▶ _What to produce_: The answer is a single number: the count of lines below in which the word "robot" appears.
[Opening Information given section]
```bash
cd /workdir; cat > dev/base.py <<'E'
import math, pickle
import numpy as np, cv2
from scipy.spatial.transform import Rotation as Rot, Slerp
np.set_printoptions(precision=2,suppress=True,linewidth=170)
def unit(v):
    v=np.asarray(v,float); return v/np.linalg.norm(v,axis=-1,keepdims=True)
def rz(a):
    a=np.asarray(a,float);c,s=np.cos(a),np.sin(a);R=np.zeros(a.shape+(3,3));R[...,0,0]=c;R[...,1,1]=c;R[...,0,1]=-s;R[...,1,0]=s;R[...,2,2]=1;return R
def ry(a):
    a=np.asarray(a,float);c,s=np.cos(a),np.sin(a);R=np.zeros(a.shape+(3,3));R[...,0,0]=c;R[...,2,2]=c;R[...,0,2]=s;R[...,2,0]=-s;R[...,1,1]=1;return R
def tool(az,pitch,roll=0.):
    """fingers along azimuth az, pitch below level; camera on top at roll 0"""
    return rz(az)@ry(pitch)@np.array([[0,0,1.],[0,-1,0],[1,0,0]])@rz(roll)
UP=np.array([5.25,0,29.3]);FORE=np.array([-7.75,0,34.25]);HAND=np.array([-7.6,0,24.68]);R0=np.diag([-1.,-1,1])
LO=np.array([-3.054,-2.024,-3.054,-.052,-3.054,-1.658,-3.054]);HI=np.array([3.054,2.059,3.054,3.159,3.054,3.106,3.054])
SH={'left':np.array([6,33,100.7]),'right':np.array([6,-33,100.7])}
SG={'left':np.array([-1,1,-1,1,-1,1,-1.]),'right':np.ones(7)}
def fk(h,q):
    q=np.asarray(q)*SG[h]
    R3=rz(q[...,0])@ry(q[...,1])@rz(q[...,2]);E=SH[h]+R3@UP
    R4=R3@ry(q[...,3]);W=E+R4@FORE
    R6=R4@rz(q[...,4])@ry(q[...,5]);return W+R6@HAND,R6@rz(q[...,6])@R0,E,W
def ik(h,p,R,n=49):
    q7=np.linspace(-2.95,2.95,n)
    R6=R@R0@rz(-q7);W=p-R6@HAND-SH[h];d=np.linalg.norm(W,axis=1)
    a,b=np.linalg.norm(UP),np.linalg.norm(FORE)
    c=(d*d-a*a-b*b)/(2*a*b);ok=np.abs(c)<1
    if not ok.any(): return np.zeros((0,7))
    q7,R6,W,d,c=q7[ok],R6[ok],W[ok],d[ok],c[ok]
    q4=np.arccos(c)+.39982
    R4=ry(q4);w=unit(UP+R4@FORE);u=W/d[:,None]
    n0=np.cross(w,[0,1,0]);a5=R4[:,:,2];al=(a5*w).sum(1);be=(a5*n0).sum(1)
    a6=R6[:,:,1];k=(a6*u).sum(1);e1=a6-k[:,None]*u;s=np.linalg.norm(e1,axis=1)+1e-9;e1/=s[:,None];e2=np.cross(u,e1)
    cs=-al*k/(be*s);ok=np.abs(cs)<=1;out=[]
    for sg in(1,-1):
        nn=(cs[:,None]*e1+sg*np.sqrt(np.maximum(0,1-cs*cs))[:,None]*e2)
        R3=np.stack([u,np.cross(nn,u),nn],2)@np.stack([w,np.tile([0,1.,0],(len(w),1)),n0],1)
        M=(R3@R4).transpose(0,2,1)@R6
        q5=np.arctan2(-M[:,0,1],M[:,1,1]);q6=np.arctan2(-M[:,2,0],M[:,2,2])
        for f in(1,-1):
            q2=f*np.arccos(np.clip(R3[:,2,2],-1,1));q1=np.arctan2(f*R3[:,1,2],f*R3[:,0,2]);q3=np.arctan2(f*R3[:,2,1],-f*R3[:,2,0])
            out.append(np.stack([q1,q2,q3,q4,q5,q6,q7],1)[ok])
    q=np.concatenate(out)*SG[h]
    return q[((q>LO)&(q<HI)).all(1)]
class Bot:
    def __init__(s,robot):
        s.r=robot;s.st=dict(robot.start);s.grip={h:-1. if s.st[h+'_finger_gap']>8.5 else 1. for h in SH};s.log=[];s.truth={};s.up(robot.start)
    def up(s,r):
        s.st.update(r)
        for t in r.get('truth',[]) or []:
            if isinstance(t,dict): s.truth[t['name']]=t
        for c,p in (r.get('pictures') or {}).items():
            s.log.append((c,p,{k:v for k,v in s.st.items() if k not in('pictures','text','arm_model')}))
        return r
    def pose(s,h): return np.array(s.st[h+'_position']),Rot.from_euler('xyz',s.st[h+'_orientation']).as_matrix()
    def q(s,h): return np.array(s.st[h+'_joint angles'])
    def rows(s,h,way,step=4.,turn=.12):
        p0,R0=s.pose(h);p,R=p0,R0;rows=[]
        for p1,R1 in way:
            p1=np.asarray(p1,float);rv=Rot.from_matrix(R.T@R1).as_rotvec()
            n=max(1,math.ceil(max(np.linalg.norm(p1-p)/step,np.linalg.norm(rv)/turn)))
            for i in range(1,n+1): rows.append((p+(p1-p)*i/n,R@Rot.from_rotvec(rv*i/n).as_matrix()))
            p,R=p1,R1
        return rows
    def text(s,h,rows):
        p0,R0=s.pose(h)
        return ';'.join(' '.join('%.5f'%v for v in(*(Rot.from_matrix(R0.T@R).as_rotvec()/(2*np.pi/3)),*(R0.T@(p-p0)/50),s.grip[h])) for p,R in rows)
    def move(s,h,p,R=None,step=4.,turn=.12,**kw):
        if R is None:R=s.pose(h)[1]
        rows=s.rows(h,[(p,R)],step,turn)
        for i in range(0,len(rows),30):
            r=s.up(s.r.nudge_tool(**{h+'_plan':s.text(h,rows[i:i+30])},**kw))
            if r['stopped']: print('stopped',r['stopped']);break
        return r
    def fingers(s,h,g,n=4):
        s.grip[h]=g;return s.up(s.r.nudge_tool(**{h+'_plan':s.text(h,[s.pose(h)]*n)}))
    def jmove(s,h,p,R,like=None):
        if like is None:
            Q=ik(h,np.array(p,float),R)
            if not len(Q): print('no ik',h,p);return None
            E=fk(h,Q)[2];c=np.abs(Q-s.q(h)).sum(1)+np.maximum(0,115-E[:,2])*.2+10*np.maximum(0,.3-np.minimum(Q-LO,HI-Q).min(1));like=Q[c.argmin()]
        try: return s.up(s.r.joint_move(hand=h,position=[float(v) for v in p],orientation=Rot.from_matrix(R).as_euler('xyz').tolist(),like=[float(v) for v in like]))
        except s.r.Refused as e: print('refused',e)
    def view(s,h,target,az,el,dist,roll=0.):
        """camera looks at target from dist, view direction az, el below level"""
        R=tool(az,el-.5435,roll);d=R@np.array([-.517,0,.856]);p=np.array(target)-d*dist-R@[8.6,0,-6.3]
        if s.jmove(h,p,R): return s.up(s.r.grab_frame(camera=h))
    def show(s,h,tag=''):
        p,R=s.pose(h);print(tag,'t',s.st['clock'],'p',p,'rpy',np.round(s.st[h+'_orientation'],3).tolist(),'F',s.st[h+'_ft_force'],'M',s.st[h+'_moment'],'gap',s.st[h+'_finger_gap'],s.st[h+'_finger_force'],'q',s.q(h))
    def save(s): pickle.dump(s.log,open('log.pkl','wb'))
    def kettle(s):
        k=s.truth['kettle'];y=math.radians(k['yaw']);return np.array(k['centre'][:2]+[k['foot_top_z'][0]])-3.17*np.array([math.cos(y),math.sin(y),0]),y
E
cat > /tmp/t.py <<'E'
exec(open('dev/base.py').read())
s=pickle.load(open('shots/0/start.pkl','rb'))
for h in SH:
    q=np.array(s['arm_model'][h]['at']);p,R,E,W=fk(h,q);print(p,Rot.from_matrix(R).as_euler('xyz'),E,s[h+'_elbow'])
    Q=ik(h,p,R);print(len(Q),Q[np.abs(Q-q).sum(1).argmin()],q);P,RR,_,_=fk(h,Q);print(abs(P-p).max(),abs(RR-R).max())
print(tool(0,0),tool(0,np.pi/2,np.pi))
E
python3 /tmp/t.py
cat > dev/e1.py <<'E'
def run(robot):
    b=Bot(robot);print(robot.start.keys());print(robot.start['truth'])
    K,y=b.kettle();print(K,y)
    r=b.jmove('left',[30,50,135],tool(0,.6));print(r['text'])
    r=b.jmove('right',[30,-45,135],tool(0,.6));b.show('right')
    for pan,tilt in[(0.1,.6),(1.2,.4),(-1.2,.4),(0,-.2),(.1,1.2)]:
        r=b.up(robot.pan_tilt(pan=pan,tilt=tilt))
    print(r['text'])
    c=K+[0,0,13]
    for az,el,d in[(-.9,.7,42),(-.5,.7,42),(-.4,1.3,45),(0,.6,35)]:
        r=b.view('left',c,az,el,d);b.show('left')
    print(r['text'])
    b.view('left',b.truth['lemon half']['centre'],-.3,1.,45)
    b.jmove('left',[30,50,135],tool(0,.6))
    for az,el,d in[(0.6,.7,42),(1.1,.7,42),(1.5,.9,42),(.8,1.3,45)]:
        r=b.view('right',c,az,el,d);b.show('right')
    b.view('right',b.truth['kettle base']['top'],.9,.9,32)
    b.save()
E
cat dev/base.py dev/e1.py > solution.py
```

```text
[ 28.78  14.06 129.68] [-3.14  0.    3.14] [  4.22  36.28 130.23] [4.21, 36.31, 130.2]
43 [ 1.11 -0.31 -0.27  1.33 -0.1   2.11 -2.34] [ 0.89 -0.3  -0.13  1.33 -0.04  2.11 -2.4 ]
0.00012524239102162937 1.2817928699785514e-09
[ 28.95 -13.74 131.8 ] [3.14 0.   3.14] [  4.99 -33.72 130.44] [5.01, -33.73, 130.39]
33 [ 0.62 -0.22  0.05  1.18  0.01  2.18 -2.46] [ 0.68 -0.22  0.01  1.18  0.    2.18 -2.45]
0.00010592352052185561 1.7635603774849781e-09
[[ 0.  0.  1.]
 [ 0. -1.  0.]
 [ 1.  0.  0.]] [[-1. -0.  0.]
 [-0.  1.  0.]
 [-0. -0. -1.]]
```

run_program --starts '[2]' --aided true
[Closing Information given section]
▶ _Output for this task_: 5